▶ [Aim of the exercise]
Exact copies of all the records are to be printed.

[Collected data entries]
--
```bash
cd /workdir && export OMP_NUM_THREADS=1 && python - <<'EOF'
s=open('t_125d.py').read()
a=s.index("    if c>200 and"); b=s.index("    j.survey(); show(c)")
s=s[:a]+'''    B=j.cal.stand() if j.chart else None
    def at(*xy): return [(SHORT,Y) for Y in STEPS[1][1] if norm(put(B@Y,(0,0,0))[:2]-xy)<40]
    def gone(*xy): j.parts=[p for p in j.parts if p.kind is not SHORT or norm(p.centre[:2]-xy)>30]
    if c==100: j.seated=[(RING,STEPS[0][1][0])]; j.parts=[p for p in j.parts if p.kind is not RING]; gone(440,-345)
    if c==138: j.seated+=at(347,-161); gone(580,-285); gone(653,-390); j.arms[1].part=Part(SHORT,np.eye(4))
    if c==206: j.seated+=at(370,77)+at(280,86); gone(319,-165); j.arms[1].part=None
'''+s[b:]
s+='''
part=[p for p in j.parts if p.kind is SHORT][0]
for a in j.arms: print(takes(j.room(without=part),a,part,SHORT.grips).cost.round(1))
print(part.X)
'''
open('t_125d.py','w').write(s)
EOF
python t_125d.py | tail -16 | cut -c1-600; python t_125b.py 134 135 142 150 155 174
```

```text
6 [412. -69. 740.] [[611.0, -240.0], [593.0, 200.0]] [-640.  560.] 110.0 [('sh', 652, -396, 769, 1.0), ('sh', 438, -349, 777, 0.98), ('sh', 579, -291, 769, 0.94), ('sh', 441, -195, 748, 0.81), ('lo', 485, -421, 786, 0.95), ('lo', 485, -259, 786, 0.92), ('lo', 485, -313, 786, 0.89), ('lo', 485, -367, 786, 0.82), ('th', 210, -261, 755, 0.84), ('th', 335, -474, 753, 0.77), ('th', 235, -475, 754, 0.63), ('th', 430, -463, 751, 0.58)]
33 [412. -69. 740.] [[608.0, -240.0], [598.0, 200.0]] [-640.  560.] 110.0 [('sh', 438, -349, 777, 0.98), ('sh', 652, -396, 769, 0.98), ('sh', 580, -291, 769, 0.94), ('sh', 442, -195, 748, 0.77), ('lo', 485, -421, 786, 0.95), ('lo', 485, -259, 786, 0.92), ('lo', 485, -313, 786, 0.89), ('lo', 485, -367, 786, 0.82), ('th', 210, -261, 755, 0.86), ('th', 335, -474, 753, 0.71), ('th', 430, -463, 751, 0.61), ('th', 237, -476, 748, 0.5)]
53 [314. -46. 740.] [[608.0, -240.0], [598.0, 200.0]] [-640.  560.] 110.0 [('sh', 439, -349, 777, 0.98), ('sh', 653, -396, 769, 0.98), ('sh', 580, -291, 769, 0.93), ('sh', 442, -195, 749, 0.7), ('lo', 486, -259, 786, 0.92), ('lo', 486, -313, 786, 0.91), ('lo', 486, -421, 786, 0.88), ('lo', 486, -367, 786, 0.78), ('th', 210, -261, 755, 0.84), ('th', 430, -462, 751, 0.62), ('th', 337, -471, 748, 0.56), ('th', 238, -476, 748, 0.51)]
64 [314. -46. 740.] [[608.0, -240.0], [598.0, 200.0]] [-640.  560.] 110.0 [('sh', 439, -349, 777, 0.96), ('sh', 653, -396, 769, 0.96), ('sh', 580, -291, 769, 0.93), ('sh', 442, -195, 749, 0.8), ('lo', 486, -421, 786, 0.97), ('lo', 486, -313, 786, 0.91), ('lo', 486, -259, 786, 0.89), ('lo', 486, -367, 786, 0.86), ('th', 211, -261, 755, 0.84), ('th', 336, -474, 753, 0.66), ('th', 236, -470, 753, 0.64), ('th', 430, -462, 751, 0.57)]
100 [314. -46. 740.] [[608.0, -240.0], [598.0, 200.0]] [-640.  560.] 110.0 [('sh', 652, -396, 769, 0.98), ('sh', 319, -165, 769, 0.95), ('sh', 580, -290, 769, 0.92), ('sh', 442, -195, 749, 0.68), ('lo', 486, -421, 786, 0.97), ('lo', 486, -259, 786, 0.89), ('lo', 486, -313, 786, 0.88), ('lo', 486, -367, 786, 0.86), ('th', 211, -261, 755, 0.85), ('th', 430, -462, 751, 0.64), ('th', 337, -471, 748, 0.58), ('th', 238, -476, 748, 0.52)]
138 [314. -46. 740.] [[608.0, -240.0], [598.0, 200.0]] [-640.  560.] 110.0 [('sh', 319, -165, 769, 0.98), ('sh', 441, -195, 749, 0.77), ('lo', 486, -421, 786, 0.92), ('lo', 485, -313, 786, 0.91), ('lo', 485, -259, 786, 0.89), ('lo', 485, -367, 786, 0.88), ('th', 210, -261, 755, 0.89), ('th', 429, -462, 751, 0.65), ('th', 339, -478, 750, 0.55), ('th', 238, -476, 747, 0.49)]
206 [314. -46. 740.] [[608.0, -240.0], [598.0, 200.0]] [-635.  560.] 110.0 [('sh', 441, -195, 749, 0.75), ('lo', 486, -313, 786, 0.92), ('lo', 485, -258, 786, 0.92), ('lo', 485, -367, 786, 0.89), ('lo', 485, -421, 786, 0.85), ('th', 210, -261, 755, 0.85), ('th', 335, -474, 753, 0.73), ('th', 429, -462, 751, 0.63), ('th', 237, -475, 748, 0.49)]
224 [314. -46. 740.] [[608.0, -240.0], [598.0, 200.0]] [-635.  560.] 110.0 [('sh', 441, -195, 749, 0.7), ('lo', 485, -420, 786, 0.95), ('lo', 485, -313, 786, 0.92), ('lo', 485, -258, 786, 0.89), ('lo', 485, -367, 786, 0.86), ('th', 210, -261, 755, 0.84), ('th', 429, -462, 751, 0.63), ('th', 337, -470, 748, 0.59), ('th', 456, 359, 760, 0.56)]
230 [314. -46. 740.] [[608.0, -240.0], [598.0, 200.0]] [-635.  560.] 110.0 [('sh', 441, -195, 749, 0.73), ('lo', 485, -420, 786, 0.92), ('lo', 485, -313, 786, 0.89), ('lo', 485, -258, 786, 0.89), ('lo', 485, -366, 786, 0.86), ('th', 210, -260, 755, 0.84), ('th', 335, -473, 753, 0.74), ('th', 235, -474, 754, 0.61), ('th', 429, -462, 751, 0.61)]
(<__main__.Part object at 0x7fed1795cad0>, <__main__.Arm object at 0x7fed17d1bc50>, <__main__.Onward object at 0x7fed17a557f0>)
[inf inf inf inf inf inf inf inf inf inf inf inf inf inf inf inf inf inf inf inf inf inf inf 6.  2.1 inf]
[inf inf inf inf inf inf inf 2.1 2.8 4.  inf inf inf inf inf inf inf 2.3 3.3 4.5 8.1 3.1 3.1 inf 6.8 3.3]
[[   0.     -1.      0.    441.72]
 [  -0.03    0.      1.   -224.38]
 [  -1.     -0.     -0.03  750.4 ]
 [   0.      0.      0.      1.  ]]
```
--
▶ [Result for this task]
```bash
cd /workdir && export OMP_NUM_THREADS=1 && python - <<'EOF'
s=open('t_125d.py').read()
a=s.index("    if c>200 and"); b=s.index("    j.survey(); show(c)")
s=s[:a]+'''    B=j.cal.stand() if j.chart else None
    def at(*xy): return [(SHORT,Y) for Y in STEPS[1][1] if norm(put(B@Y,(0,0,0))[:2]-xy)<40]
    def gone(*xy): j.parts=[p for p in j.parts if p.kind is not SHORT or norm(p.centre[:2]-xy)>30]
    if c==100: j.seated=[(RING,STEPS[0][1][0])]; j.parts=[p for p in j.parts if p.kind is not RING]; gone(440,-345)
    if c==138: j.seated+=at(347,-161); gone(580,-285); gone(653,-390); j.arms[1].part=Part(SHORT,np.eye(4))
    if c==206: j.seated+=at(370,77)+at(280,86); gone(319,-165); j.arms[1].part=None
'''+s[b:]
s+='''
part=[p for p in j.parts if p.kind is SHORT][0]
for a in j.arms: print(takes(j.room(without=part),a,part,SHORT.grips).cost.round(1))
print(part.X)
'''
open('t_125d.py','w').write(s)
EOF
python t_125d.py | tail -16 | cut -c1-600; python t_125b.py 134 135 142 150 155 174
```

```text
6 [412. -69. 740.] [[611.0, -240.0], [593.0, 200.0]] [-640.  560.] 110.0 [('sh', 652, -396, 769, 1.0), ('sh', 438, -349, 777, 0.98), ('sh', 579, -291, 769, 0.94), ('sh', 441, -195, 748, 0.81), ('lo', 485, -421, 786, 0.95), ('lo', 485, -259, 786, 0.92), ('lo', 485, -313, 786, 0.89), ('lo', 485, -367, 786, 0.82), ('th', 210, -261, 755, 0.84), ('th', 335, -474, 753, 0.77), ('th', 235, -475, 754, 0.63), ('th', 430, -463, 751, 0.58)]
33 [412. -69. 740.] [[608.0, -240.0], [598.0, 200.0]] [-640.  560.] 110.0 [('sh', 438, -349, 777, 0.98), ('sh', 652, -396, 769, 0.98), ('sh', 580, -291, 769, 0.94), ('sh', 442, -195, 748, 0.77), ('lo', 485, -421, 786, 0.95), ('lo', 485, -259, 786, 0.92), ('lo', 485, -313, 786, 0.89), ('lo', 485, -367, 786, 0.82), ('th', 210, -261, 755, 0.86), ('th', 335, -474, 753, 0.71), ('th', 430, -463, 751, 0.61), ('th', 237, -476, 748, 0.5)]
53 [314. -46. 740.] [[608.0, -240.0], [598.0, 200.0]] [-640.  560.] 110.0 [('sh', 439, -349, 777, 0.98), ('sh', 653, -396, 769, 0.98), ('sh', 580, -291, 769, 0.93), ('sh', 442, -195, 749, 0.7), ('lo', 486, -259, 786, 0.92), ('lo', 486, -313, 786, 0.91), ('lo', 486, -421, 786, 0.88), ('lo', 486, -367, 786, 0.78), ('th', 210, -261, 755, 0.84), ('th', 430, -462, 751, 0.62), ('th', 337, -471, 748, 0.56), ('th', 238, -476, 748, 0.51)]
64 [314. -46. 740.] [[608.0, -240.0], [598.0, 200.0]] [-640.  560.] 110.0 [('sh', 439, -349, 777, 0.96), ('sh', 653, -396, 769, 0.96), ('sh', 580, -291, 769, 0.93), ('sh', 442, -195, 749, 0.8), ('lo', 486, -421, 786, 0.97), ('lo', 486, -313, 786, 0.91), ('lo', 486, -259, 786, 0.89), ('lo', 486, -367, 786, 0.86), ('th', 211, -261, 755, 0.84), ('th', 336, -474, 753, 0.66), ('th', 236, -470, 753, 0.64), ('th', 430, -462, 751, 0.57)]
100 [314. -46. 740.] [[608.0, -240.0], [598.0, 200.0]] [-640.  560.] 110.0 [('sh', 652, -396, 769, 0.98), ('sh', 319, -165, 769, 0.95), ('sh', 580, -290, 769, 0.92), ('sh', 442, -195, 749, 0.68), ('lo', 486, -421, 786, 0.97), ('lo', 486, -259, 786, 0.89), ('lo', 486, -313, 786, 0.88), ('lo', 486, -367, 786, 0.86), ('th', 211, -261, 755, 0.85), ('th', 430, -462, 751, 0.64), ('th', 337, -471, 748, 0.58), ('th', 238, -476, 748, 0.52)]
138 [314. -46. 740.] [[608.0, -240.0], [598.0, 200.0]] [-640.  560.] 110.0 [('sh', 319, -165, 769, 0.98), ('sh', 441, -195, 749, 0.77), ('lo', 486, -421, 786, 0.92), ('lo', 485, -313, 786, 0.91), ('lo', 485, -259, 786, 0.89), ('lo', 485, -367, 786, 0.88), ('th', 210, -261, 755, 0.89), ('th', 429, -462, 751, 0.65), ('th', 339, -478, 750, 0.55), ('th', 238, -476, 747, 0.49)]
206 [314. -46. 740.] [[608.0, -240.0], [598.0, 200.0]] [-635.  560.] 110.0 [('sh', 441, -195, 749, 0.75), ('lo', 486, -313, 786, 0.92), ('lo', 485, -258, 786, 0.92), ('lo', 485, -367, 786, 0.89), ('lo', 485, -421, 786, 0.85), ('th', 210, -261, 755, 0.85), ('th', 335, -474, 753, 0.73), ('th', 429, -462, 751, 0.63), ('th', 237, -475, 748, 0.49)]
224 [314. -46. 740.] [[608.0, -240.0], [598.0, 200.0]] [-635.  560.] 110.0 [('sh', 441, -195, 749, 0.7), ('lo', 485, -420, 786, 0.95), ('lo', 485, -313, 786, 0.92), ('lo', 485, -258, 786, 0.89), ('lo', 485, -367, 786, 0.86), ('th', 210, -261, 755, 0.84), ('th', 429, -462, 751, 0.63), ('th', 337, -470, 748, 0.59), ('th', 456, 359, 760, 0.56)]
230 [314. -46. 740.] [[608.0, -240.0], [598.0, 200.0]] [-635.  560.] 110.0 [('sh', 441, -195, 749, 0.73), ('lo', 485, -420, 786, 0.92), ('lo', 485, -313, 786, 0.89), ('lo', 485, -258, 786, 0.89), ('lo', 485, -366, 786, 0.86), ('th', 210, -260, 755, 0.84), ('th', 335, -473, 753, 0.74), ('th', 235, -474, 754, 0.61), ('th', 429, -462, 751, 0.61)]
(<__main__.Part object at 0x7fed1795cad0>, <__main__.Arm object at 0x7fed17d1bc50>, <__main__.Onward object at 0x7fed17a557f0>)
[inf inf inf inf inf inf inf inf inf inf inf inf inf inf inf inf inf inf inf inf inf inf inf 6.  2.1 inf]
[inf inf inf inf inf inf inf 2.1 2.8 4.  inf inf inf inf inf inf inf 2.3 3.3 4.5 8.1 3.1 3.1 inf 6.8 3.3]
[[   0.     -1.      0.    441.72]
 [  -0.03    0.      1.   -224.38]
 [  -1.     -0.     -0.03  750.4 ]
 [   0.      0.      0.      1.  ]]
```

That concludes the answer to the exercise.